On 8/2/22 6:59 AM, Kumar Kartikeya Dwivedi wrote:
On Tue, 2 Aug 2022 at 00:23, Alexei Starovoitov <ast@xxxxxx> wrote:
On 7/22/22 11:34 AM, Dave Marchevsky wrote:
This patch adds a struct bpf_spin_lock *lock member to bpf_rbtree, as
well as a bpf_rbtree_get_lock helper which allows bpf programs to access
the lock.
Ideally the bpf_spin_lock would be created independently oustide of the
tree and associated with it before the tree is used, either as part of
map definition or via some call like rbtree_init(&rbtree, &lock). Doing
this in an ergonomic way is proving harder than expected, so for now use
this workaround.
Why is creating the bpf_spin_lock independently and associating it with
the tree preferable? Because we want to be able to transfer nodes
between trees atomically, and for this to work need same lock associated
with 2 trees.
Right. We need one lock to protect multiple rbtrees.
Since add/find/remove helpers will look into rbtree->lock
the two different rbtree (== map) have to point to the same lock.
Other than rbtree_init(&rbtree, &lock) what would be an alternative ?
Instead of dynamically associating locks with the rbtree map, why not
have lock embedded with the rbtree map, and construct a global locking
order among rbtree maps during prog load time that the verifier
maintains globally.
Prog A always takes rb_mapA.lock, then rb_mapB.lock,
If we see Prog B being loaded and it takes them in opposite order, we
reject the load because it can lead to ABBA deadlock. We also know the
map pointer statically so we ensure rb_mapA.lock cannot be called
recursively.
Everytime a prog is loaded, it validates against this single list of
lock orders amongst maps. Some of them may not have interdependencies
at all. There is a single total order, and any cycles lead to
verification failure. This might also work out for normal
bpf_spin_locks allowing us to take more than 1 at a time.
Then you can do moves atomically across two maps, by acquiring the
locks for both. Maybe we limit this to two locks for now only. There
could also be a C++ style std::lock{lock1, lock2} helper that takes
multiple locks to acquire in order, if you want to prevent anything
from happening between those two calls; just an idea.
Consider the case of N rbtrees. One for each cpu.
In run-time the bpf prog might grab lock of X's rbtree and
then decide to transfer the node to a higher or lower cpu.
The order cannot be determined statically by the verifier.
The simple fix for this would be to share one lock across all rbtrees.
Not necessary such 'global' lock will scale.

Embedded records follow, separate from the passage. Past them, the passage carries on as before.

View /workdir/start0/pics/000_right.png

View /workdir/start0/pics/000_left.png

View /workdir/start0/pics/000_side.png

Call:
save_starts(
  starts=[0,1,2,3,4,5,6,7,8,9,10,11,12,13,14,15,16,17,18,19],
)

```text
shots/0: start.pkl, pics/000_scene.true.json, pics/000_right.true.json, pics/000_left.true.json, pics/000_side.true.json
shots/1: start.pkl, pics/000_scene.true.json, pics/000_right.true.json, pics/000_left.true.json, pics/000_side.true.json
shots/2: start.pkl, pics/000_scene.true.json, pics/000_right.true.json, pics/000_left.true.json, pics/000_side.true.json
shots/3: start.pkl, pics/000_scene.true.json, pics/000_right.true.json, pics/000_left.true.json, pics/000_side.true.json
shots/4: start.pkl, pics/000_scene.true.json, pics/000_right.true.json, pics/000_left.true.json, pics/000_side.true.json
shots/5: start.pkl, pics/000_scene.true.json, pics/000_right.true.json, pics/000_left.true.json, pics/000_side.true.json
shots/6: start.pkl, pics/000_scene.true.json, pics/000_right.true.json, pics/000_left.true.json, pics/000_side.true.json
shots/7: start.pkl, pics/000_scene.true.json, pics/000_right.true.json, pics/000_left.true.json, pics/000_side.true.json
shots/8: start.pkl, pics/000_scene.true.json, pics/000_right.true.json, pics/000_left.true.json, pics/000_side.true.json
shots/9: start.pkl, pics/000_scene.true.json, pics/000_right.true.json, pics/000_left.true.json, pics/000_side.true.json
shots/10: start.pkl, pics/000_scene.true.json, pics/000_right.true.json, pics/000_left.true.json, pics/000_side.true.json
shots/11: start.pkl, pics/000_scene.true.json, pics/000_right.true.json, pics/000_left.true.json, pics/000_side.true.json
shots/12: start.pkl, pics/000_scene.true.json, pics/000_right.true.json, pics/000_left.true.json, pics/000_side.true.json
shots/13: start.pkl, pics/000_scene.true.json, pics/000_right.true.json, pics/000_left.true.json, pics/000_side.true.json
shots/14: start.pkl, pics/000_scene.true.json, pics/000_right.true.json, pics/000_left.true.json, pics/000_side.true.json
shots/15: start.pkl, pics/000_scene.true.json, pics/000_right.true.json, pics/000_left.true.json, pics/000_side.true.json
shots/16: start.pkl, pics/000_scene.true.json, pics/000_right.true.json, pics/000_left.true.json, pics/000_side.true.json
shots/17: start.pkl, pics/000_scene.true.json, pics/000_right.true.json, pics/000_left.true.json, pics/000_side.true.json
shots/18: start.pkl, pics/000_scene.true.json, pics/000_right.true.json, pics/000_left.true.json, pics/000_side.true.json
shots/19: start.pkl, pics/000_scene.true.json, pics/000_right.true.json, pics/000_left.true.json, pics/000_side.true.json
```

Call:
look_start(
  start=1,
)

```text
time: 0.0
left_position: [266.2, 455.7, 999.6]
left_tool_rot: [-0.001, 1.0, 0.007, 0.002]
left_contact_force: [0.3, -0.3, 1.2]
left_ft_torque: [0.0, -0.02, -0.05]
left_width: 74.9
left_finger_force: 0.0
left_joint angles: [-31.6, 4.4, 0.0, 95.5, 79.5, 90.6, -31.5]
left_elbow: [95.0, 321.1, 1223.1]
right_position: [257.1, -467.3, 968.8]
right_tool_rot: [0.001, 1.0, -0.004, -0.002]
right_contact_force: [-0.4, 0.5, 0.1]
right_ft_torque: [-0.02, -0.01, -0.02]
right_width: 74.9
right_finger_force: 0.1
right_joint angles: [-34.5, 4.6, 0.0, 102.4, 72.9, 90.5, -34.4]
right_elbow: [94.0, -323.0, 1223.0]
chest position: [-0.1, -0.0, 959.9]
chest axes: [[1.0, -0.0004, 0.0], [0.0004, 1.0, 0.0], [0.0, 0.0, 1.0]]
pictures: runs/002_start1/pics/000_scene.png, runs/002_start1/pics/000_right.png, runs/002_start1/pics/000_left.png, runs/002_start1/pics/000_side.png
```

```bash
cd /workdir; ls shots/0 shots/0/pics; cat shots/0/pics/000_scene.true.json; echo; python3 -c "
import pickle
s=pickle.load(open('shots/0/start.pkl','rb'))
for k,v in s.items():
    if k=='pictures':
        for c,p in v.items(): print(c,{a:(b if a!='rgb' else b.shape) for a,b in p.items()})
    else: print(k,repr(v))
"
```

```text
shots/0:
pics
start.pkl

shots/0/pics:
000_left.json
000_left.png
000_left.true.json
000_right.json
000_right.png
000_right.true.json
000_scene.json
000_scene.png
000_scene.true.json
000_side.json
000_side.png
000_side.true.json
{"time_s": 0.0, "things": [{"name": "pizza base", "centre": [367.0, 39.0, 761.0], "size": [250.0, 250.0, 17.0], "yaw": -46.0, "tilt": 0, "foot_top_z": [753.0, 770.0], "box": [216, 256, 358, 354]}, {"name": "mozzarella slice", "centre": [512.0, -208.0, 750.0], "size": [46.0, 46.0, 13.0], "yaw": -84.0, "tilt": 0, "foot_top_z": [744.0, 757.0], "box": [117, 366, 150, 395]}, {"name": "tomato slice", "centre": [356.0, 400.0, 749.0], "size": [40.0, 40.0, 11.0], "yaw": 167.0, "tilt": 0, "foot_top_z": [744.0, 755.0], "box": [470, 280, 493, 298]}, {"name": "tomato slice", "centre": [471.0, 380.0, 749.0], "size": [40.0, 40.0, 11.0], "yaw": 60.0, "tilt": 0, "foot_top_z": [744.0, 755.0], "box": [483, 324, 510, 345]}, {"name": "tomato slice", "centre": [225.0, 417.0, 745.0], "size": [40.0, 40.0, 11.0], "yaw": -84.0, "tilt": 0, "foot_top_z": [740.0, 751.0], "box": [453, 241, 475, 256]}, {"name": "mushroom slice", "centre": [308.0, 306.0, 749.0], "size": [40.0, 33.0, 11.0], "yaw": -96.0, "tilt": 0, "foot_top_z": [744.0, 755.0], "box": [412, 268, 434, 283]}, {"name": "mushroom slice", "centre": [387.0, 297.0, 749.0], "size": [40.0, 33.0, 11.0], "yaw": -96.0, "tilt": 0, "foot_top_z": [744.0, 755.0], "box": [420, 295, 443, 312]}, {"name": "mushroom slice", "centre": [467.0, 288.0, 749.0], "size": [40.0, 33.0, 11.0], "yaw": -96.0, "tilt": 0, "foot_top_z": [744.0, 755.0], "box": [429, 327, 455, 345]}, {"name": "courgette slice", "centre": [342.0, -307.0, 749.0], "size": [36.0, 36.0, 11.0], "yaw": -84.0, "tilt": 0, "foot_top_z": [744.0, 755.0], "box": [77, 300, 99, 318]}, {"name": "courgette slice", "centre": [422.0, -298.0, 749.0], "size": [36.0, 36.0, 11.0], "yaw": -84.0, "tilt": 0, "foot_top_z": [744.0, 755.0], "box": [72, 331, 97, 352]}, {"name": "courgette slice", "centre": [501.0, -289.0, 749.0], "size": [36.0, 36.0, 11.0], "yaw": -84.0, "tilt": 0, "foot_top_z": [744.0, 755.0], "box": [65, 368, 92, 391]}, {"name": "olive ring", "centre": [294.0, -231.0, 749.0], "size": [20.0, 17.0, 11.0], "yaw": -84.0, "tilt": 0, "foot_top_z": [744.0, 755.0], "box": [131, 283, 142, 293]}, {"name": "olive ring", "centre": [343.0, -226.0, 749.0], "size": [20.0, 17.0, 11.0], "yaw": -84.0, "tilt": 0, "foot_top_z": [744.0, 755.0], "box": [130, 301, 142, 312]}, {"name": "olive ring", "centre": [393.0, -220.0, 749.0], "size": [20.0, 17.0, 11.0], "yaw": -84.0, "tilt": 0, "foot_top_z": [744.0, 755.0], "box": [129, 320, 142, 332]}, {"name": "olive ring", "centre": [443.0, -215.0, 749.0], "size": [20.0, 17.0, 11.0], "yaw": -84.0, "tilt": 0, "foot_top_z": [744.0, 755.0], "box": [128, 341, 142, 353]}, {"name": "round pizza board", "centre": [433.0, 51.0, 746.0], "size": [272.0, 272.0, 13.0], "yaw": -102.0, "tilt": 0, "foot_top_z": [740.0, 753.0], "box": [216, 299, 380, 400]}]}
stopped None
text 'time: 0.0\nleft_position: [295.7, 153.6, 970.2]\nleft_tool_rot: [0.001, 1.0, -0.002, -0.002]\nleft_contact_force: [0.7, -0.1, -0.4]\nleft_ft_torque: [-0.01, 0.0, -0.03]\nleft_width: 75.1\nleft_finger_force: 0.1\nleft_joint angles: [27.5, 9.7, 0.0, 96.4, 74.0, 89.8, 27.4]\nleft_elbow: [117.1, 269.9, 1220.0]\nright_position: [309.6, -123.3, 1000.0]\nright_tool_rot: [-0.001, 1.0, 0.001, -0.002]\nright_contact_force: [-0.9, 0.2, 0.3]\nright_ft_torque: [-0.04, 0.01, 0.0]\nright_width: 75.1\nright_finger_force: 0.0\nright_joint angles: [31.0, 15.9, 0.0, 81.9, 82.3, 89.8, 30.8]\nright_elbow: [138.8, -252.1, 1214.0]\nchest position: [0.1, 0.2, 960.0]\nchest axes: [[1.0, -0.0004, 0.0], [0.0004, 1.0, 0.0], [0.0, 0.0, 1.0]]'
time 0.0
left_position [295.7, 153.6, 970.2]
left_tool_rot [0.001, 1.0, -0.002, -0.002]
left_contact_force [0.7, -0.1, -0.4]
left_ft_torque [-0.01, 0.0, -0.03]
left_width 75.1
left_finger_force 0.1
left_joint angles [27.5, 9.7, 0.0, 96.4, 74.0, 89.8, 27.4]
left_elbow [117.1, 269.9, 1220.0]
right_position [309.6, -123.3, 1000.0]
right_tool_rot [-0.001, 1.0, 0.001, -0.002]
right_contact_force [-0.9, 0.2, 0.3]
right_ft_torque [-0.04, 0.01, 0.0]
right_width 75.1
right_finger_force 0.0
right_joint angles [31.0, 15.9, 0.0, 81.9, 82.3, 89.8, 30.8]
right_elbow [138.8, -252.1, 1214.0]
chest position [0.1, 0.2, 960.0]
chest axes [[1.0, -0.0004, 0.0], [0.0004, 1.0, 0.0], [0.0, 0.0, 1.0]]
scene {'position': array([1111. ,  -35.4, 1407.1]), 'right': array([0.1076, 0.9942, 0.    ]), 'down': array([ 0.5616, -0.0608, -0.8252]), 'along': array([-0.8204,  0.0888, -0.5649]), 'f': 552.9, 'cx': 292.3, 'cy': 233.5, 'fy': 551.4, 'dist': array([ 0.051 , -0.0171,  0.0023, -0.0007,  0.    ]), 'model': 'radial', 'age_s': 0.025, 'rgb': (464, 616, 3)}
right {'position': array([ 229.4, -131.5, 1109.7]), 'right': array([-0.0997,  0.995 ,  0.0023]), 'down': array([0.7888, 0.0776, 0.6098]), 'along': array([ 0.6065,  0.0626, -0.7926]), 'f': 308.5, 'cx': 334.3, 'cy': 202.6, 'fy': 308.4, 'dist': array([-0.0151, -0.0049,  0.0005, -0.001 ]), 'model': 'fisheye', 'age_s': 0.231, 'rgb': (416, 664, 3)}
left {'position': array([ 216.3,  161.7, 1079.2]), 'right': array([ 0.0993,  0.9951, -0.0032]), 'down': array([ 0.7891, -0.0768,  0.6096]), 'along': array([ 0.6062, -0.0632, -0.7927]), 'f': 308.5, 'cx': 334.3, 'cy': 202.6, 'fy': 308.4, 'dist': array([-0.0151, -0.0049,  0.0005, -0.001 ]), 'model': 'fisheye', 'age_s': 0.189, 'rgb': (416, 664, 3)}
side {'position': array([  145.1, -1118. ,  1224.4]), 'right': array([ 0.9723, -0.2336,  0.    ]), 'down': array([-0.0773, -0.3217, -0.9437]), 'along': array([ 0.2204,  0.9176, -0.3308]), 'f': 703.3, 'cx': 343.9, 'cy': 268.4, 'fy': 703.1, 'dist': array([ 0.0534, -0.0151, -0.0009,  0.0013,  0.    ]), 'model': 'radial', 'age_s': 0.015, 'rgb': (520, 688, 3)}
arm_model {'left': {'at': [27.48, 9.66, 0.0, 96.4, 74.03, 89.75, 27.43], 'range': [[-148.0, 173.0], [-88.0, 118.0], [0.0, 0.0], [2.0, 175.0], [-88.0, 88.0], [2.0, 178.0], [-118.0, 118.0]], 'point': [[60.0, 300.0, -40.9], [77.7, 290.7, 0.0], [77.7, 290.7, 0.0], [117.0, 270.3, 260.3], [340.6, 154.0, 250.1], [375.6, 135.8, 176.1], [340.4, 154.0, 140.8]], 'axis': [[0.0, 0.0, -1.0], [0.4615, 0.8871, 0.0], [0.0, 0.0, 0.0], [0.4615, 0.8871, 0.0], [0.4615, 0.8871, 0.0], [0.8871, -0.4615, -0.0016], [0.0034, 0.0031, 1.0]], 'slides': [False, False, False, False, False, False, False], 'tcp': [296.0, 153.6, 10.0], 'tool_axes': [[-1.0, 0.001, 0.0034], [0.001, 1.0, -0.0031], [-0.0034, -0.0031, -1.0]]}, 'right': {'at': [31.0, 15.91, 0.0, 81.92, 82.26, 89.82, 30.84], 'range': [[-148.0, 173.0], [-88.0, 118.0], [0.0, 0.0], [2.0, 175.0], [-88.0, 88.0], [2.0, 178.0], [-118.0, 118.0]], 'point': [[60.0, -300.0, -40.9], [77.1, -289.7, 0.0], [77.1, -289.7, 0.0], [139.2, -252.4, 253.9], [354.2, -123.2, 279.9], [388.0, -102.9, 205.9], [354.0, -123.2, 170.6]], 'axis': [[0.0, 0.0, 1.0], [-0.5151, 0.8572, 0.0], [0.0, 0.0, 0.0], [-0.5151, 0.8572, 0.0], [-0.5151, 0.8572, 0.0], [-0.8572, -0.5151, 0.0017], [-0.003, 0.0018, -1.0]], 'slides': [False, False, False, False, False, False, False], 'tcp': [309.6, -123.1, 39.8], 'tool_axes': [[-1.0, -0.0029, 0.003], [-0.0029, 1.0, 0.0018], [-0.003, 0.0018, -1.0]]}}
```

Just an example
where sharing the lock is useful.
Probably need to make rb_node add/find helpers notrace so that the bpf
program does not invoke lock again recursively when invoked from the
helper.
Then you can embed locked state statically in map pointer reg, and you
don't need to dynamically check whether map is locked. It will be
passed into the helpers, and from there a member offset can be fixed
which indicates whether the map is 'locked'.
considered that. So far doesn't look like we can avoid run-time checks.
And if we do run-time check there is no need to complicate the verifier.
If you have already explored this, then please share what the
problems/limitations were that you ran into, or if this is impossible.
It does sound too good to be true, so maybe I missed something
important here.
I was prototyping something similar for the pifomap in the XDP
queueing series, where we were exploring exposing the underlying
locking of the map to the user (to be able to batch insertions to the
map). The major concern was leaking too many implementation details to
the UAPI and locking (pun intended) ourselves out of improvements to
the map implementation later, so we held off on that for now (and also
wanted to evaluate other alternatives before doubling down on it).
That's probably not a concern. spin_lock concept is natural.
It's implementation could be different, but we already hide it in
bpf_spin_lock.
As far as locking...
beyond rtbtree we will likely add link lists. They would need to be
protected by locks as well.
The same bpf struct element might have two fields: bpf_rb_node and
bpf_link_list_node. It could be a part of one rbtree while at the same
time linked into some other list.
Sharing one lock for rbtree operations and link list manipulations
would be necessary.
In the past we hid locks inside maps. Exposing 'bpf_lock' as a
standalone object and associating the lock with rbtrees, lists, etc
would allow for greater flexibility and allow bpf progs create
more advanced data structures.